Алексей подпрыгнул, машинально вскинув голову к небу – Татьяна смотрела на него все более откровенно.
– Отставить! – прикрикнул Яворский. – Разбалаболились тут! – Он вскинул руку с часами, нахмурился, что-то высчитывая в уме, потом свесился к кабине, замолотил по ней кулаком: – Эй, водила, долго еще?
– Так мы еще толком и не отъехали, товарищ капитан, – беззаботно отозвался Шмелев. – Вы, чем спрашивать, прикорнули бы лучше – ей-богу, и без вашего участия доедем.
– Твою мать, – ругнулся Яворский.
Полуторка с натугой покоряла просторы. По левую руку остался черничный бор, на который опасливо посматривали, стараясь не высовываться. Потянулись светлые листопадные леса. Шумели желтеющие дубравы, дорога вилась мимо глиняных нагромождений, временами обретающих формы настоящих холмов. Несколько раз доносились звуки отдаленной канонады – шифровальщики пытались определить по слуху, кто стреляет. Кармазов был уверен, что это наши гаубицы работают по квадратам, а Хлопотов возражал – именно так хлопает «Hummel» – немецкая самоходная гаубичная установка. «В белый свет садят, – пробормотала засыпающая Татьяна. – Пытаются показать, что они еще чего-то стоят…»
Странное чувство, пришедшее еще в самом начале поездки, не отпускало Зорина. Временами он ловил на себе задумчивый взгляд Вершинина – товарищу тоже было неуютно. На одном из крутых спусков нога у Шмелева сорвалась с тормоза, машина ухнула вниз, завизжала Татьяна, заматерились остальные. Вихрастый на излете насилу удержал полуторку, а теперь выслушивал справедливую брань в свой адрес. Тем временем небо заволокло, потемнело, хлынул ливень. Люди скрючились, кое-как укрывались накидками – очень скоро кузов автомобиля превратился в бассейн. Яворский – как видно, опытный джентльмен – забарабанил по крыше кабины, а когда шофер, ругнувшись, остановился – перевалился на подножку и забрался в кабину. Хлопотов, постукивая зубами, остроумно напевал: «На границе тучи ходят хмуро, край суровый пеленой объят», остальные ругались про себя.
Ливень вскоре стих, но веселее не стало. Скорчившись, Алексей наблюдал, как Татьяна выжимает пилотку, пытается вытереть ею слипшиеся волосы и разбрасывает их по плечам.

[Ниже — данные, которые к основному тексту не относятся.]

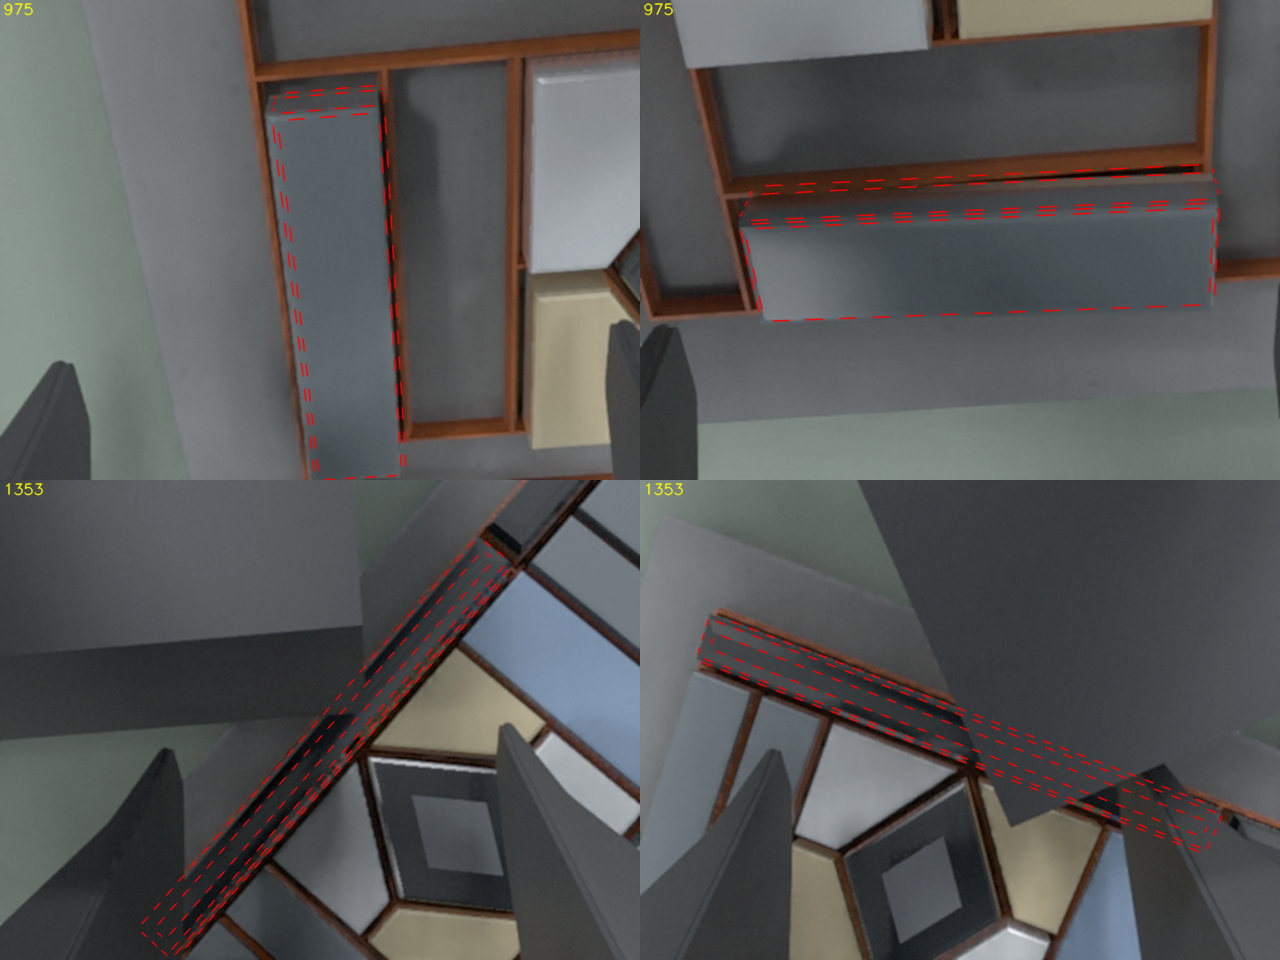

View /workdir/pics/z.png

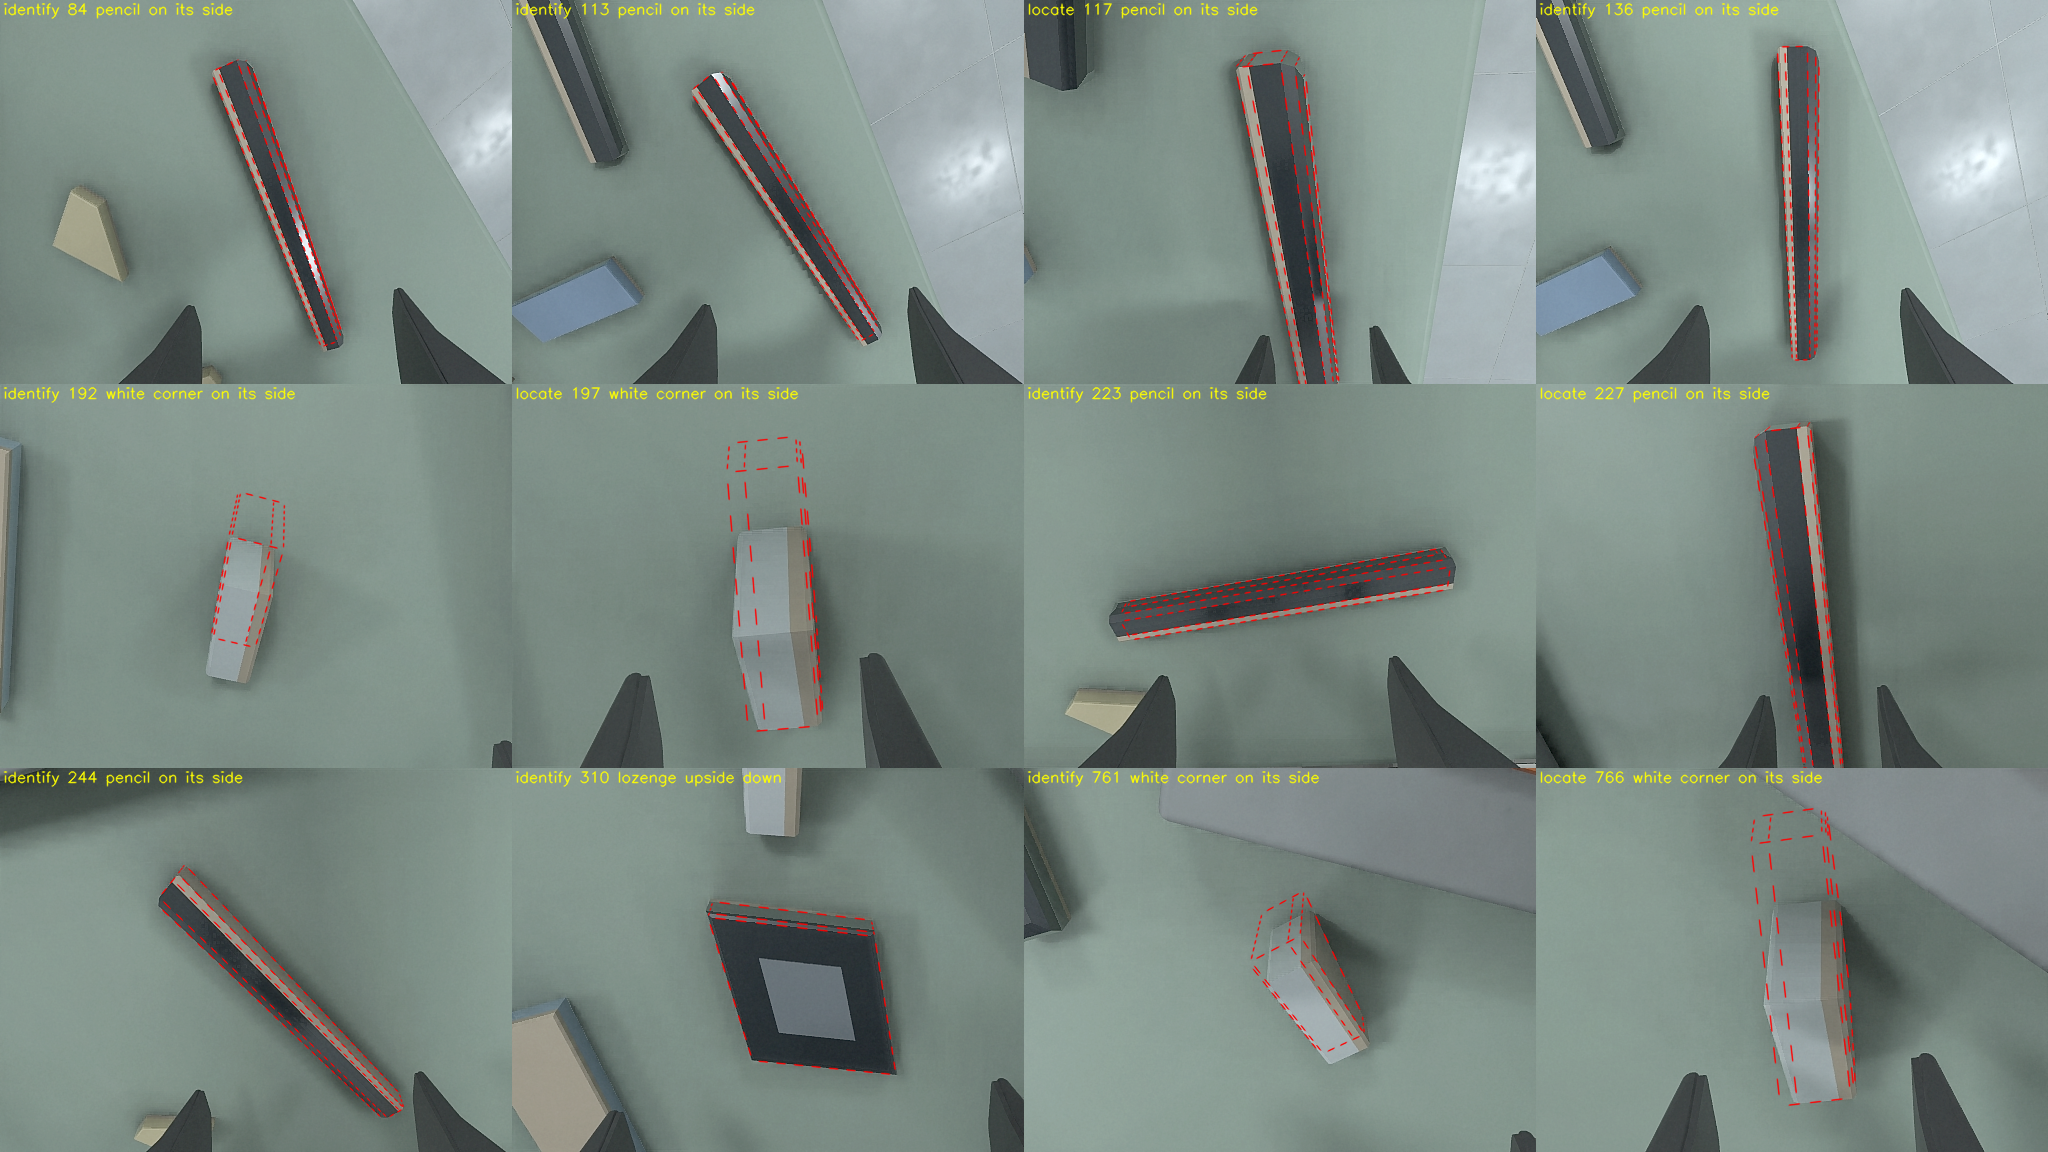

Кармазов, костеря обувную промышленность, выливал воду из прохудившегося сапога. Дорога на глазах превращалась в потоки размытой грязи. У развилки машина со скрежетом остановилась. Ровная, практически укатанная грунтовка убегала в лес, от нее отходила другая, усеянная ямами, и вела куда-то в сторону. В кабине Яворский ругался с шофером. Капитан настаивал, что нужно ехать прямо и незачем тащиться в объезд. Шмелев возражал, что направление не изучено, да и местные жители не советовали по нему ездить. Яворский кричал, что местные – вредители и саботажники, ни единому их слову верить нельзя, и советская власть с этими националистами еще разберется. В конце концов, кто здесь командир? Водитель должен слушать его, поскольку именно он, капитан Яворский, берет на себя всю ответственность! «Идиот», – тоскливо думал Зорин. К месту вспомнился оперуполномоченный Хасин и легион подобных ему – недалеких, мнящих из себя всезнаек ответственных товарищей. В ответ строптивый водитель заявил, что ему вообще по барабану, пропадать так пропадать, и яростно покатил вперед.
– Что-то мне подсказывает, что добром это не кончится, – задумчиво вымолвил Хлопотов. – По упрямству с нашим капитаном не может соперничать даже длинноухое азиатское животное.
– Подфартит – прорвемся, – буркнул Кармазов. – Хотя, конечно, жизнь свою я бы на это не поставил.
– Геннадий упрям, как осел, – со злостью изрекла Татьяна. – Вот зачем ему это надо было? Маршрут у водителей отработанный, так вечно он со своими полезными инициативами…
«Спала с Яворским», – почему-то подумалось Зорину. Он одернул себя: какое ему-то дело до этого?!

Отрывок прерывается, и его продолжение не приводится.